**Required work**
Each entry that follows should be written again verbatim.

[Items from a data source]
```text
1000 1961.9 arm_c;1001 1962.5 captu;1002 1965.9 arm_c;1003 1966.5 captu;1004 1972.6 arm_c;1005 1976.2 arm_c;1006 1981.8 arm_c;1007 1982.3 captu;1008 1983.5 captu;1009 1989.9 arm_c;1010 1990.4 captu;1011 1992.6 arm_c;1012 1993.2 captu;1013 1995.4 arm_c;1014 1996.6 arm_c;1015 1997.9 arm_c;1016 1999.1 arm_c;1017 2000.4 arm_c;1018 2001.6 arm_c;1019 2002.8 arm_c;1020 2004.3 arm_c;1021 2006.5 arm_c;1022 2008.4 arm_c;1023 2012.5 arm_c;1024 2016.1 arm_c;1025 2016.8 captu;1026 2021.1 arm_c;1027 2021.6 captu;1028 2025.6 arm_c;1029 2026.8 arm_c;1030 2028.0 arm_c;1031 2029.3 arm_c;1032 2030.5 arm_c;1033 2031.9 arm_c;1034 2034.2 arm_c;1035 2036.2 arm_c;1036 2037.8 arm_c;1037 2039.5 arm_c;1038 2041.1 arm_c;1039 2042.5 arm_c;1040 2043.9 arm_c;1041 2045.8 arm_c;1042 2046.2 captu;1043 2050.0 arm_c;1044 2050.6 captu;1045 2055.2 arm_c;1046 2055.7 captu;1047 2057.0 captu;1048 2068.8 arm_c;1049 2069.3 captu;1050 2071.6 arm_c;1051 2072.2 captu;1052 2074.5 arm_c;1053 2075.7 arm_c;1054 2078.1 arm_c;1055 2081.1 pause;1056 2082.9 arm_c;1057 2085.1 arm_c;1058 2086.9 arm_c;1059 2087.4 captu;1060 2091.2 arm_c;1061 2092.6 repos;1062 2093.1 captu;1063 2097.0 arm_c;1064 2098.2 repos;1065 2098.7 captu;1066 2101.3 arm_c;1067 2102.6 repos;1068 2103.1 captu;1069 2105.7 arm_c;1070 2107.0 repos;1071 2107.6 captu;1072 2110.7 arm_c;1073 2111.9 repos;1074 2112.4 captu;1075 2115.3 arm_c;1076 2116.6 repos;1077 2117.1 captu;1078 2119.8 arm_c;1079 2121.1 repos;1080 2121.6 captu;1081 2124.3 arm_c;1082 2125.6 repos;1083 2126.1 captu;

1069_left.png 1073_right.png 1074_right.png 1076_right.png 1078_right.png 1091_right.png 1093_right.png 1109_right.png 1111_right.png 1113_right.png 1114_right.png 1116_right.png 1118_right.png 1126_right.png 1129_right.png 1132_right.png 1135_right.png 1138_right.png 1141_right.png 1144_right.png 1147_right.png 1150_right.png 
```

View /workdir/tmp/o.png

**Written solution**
```text
1000 1961.9 arm_c;1001 1962.5 captu;1002 1965.9 arm_c;1003 1966.5 captu;1004 1972.6 arm_c;1005 1976.2 arm_c;1006 1981.8 arm_c;1007 1982.3 captu;1008 1983.5 captu;1009 1989.9 arm_c;1010 1990.4 captu;1011 1992.6 arm_c;1012 1993.2 captu;1013 1995.4 arm_c;1014 1996.6 arm_c;1015 1997.9 arm_c;1016 1999.1 arm_c;1017 2000.4 arm_c;1018 2001.6 arm_c;1019 2002.8 arm_c;1020 2004.3 arm_c;1021 2006.5 arm_c;1022 2008.4 arm_c;1023 2012.5 arm_c;1024 2016.1 arm_c;1025 2016.8 captu;1026 2021.1 arm_c;1027 2021.6 captu;1028 2025.6 arm_c;1029 2026.8 arm_c;1030 2028.0 arm_c;1031 2029.3 arm_c;1032 2030.5 arm_c;1033 2031.9 arm_c;1034 2034.2 arm_c;1035 2036.2 arm_c;1036 2037.8 arm_c;1037 2039.5 arm_c;1038 2041.1 arm_c;1039 2042.5 arm_c;1040 2043.9 arm_c;1041 2045.8 arm_c;1042 2046.2 captu;1043 2050.0 arm_c;1044 2050.6 captu;1045 2055.2 arm_c;1046 2055.7 captu;1047 2057.0 captu;1048 2068.8 arm_c;1049 2069.3 captu;1050 2071.6 arm_c;1051 2072.2 captu;1052 2074.5 arm_c;1053 2075.7 arm_c;1054 2078.1 arm_c;1055 2081.1 pause;1056 2082.9 arm_c;1057 2085.1 arm_c;1058 2086.9 arm_c;1059 2087.4 captu;1060 2091.2 arm_c;1061 2092.6 repos;1062 2093.1 captu;1063 2097.0 arm_c;1064 2098.2 repos;1065 2098.7 captu;1066 2101.3 arm_c;1067 2102.6 repos;1068 2103.1 captu;1069 2105.7 arm_c;1070 2107.0 repos;1071 2107.6 captu;1072 2110.7 arm_c;1073 2111.9 repos;1074 2112.4 captu;1075 2115.3 arm_c;1076 2116.6 repos;1077 2117.1 captu;1078 2119.8 arm_c;1079 2121.1 repos;1080 2121.6 captu;1081 2124.3 arm_c;1082 2125.6 repos;1083 2126.1 captu;

1069_left.png 1073_right.png 1074_right.png 1076_right.png 1078_right.png 1091_right.png 1093_right.png 1109_right.png 1111_right.png 1113_right.png 1114_right.png 1116_right.png 1118_right.png 1126_right.png 1129_right.png 1132_right.png 1135_right.png 1138_right.png 1141_right.png 1144_right.png 1147_right.png 1150_right.png 
```

View /workdir/tmp/o.png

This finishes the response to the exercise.